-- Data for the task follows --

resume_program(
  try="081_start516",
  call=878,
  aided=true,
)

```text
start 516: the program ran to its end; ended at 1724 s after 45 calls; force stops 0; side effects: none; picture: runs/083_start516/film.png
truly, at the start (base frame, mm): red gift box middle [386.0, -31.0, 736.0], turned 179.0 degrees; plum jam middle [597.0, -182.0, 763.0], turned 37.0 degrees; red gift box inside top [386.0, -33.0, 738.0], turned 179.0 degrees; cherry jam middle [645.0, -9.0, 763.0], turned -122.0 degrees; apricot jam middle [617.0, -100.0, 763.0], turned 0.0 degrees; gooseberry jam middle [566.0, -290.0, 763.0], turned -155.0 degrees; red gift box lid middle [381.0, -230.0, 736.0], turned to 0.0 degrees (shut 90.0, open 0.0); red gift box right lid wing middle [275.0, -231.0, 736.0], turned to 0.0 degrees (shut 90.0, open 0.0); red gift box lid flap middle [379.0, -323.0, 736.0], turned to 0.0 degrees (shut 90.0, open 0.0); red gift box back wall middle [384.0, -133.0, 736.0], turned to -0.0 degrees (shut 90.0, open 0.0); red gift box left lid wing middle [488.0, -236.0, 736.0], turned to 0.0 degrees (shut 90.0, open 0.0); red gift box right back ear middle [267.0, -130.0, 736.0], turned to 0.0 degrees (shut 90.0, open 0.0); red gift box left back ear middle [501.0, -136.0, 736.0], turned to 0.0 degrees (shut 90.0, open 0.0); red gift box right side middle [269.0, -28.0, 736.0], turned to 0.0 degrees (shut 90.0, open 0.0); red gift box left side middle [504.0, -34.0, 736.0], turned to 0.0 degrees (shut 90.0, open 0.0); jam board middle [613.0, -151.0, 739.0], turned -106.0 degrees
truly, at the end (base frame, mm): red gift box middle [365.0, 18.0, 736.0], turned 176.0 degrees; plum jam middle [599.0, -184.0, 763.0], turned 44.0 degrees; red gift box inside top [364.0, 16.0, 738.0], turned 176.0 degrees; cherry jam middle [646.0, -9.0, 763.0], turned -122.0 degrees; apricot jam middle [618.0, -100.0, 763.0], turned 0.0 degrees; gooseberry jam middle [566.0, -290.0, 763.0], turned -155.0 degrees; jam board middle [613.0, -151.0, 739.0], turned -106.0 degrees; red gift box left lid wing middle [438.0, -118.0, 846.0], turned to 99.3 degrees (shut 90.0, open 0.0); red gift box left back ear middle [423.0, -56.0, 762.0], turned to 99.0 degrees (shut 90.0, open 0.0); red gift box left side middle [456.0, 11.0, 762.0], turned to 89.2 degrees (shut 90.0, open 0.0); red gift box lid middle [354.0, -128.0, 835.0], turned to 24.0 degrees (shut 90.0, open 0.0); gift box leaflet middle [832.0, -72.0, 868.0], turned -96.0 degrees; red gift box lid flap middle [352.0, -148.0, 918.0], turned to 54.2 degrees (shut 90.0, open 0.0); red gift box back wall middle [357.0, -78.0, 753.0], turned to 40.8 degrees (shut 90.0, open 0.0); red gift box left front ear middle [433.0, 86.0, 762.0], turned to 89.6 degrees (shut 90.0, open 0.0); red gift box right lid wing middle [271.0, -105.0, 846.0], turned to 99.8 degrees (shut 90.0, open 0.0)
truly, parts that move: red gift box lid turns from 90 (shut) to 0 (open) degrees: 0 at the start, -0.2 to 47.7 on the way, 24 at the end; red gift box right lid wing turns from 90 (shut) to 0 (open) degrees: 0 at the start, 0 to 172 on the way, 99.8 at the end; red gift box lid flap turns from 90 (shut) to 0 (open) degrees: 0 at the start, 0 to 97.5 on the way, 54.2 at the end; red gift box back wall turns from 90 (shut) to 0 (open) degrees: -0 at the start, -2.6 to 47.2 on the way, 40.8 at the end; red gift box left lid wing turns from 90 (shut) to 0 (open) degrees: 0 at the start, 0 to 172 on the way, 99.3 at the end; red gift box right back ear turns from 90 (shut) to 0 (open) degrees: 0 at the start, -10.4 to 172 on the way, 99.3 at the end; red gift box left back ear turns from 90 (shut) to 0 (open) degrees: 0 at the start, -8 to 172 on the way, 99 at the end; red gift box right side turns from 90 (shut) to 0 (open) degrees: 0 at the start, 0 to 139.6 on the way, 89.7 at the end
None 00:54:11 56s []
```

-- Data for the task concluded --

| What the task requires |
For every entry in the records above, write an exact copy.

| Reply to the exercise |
resume_program(
  try="081_start516",
  call=878,
  aided=true,
)

```text
start 516: the program ran to its end; ended at 1724 s after 45 calls; force stops 0; side effects: none; picture: runs/083_start516/film.png
truly, at the start (base frame, mm): red gift box middle [386.0, -31.0, 736.0], turned 179.0 degrees; plum jam middle [597.0, -182.0, 763.0], turned 37.0 degrees; red gift box inside top [386.0, -33.0, 738.0], turned 179.0 degrees; cherry jam middle [645.0, -9.0, 763.0], turned -122.0 degrees; apricot jam middle [617.0, -100.0, 763.0], turned 0.0 degrees; gooseberry jam middle [566.0, -290.0, 763.0], turned -155.0 degrees; red gift box lid middle [381.0, -230.0, 736.0], turned to 0.0 degrees (shut 90.0, open 0.0); red gift box right lid wing middle [275.0, -231.0, 736.0], turned to 0.0 degrees (shut 90.0, open 0.0); red gift box lid flap middle [379.0, -323.0, 736.0], turned to 0.0 degrees (shut 90.0, open 0.0); red gift box back wall middle [384.0, -133.0, 736.0], turned to -0.0 degrees (shut 90.0, open 0.0); red gift box left lid wing middle [488.0, -236.0, 736.0], turned to 0.0 degrees (shut 90.0, open 0.0); red gift box right back ear middle [267.0, -130.0, 736.0], turned to 0.0 degrees (shut 90.0, open 0.0); red gift box left back ear middle [501.0, -136.0, 736.0], turned to 0.0 degrees (shut 90.0, open 0.0); red gift box right side middle [269.0, -28.0, 736.0], turned to 0.0 degrees (shut 90.0, open 0.0); red gift box left side middle [504.0, -34.0, 736.0], turned to 0.0 degrees (shut 90.0, open 0.0); jam board middle [613.0, -151.0, 739.0], turned -106.0 degrees
truly, at the end (base frame, mm): red gift box middle [365.0, 18.0, 736.0], turned 176.0 degrees; plum jam middle [599.0, -184.0, 763.0], turned 44.0 degrees; red gift box inside top [364.0, 16.0, 738.0], turned 176.0 degrees; cherry jam middle [646.0, -9.0, 763.0], turned -122.0 degrees; apricot jam middle [618.0, -100.0, 763.0], turned 0.0 degrees; gooseberry jam middle [566.0, -290.0, 763.0], turned -155.0 degrees; jam board middle [613.0, -151.0, 739.0], turned -106.0 degrees; red gift box left lid wing middle [438.0, -118.0, 846.0], turned to 99.3 degrees (shut 90.0, open 0.0); red gift box left back ear middle [423.0, -56.0, 762.0], turned to 99.0 degrees (shut 90.0, open 0.0); red gift box left side middle [456.0, 11.0, 762.0], turned to 89.2 degrees (shut 90.0, open 0.0); red gift box lid middle [354.0, -128.0, 835.0], turned to 24.0 degrees (shut 90.0, open 0.0); gift box leaflet middle [832.0, -72.0, 868.0], turned -96.0 degrees; red gift box lid flap middle [352.0, -148.0, 918.0], turned to 54.2 degrees (shut 90.0, open 0.0); red gift box back wall middle [357.0, -78.0, 753.0], turned to 40.8 degrees (shut 90.0, open 0.0); red gift box left front ear middle [433.0, 86.0, 762.0], turned to 89.6 degrees (shut 90.0, open 0.0); red gift box right lid wing middle [271.0, -105.0, 846.0], turned to 99.8 degrees (shut 90.0, open 0.0)
truly, parts that move: red gift box lid turns from 90 (shut) to 0 (open) degrees: 0 at the start, -0.2 to 47.7 on the way, 24 at the end; red gift box right lid wing turns from 90 (shut) to 0 (open) degrees: 0 at the start, 0 to 172 on the way, 99.8 at the end; red gift box lid flap turns from 90 (shut) to 0 (open) degrees: 0 at the start, 0 to 97.5 on the way, 54.2 at the end; red gift box back wall turns from 90 (shut) to 0 (open) degrees: -0 at the start, -2.6 to 47.2 on the way, 40.8 at the end; red gift box left lid wing turns from 90 (shut) to 0 (open) degrees: 0 at the start, 0 to 172 on the way, 99.3 at the end; red gift box right back ear turns from 90 (shut) to 0 (open) degrees: 0 at the start, -10.4 to 172 on the way, 99.3 at the end; red gift box left back ear turns from 90 (shut) to 0 (open) degrees: 0 at the start, -8 to 172 on the way, 99 at the end; red gift box right side turns from 90 (shut) to 0 (open) degrees: 0 at the start, 0 to 139.6 on the way, 89.7 at the end
None 00:54:11 56s []
```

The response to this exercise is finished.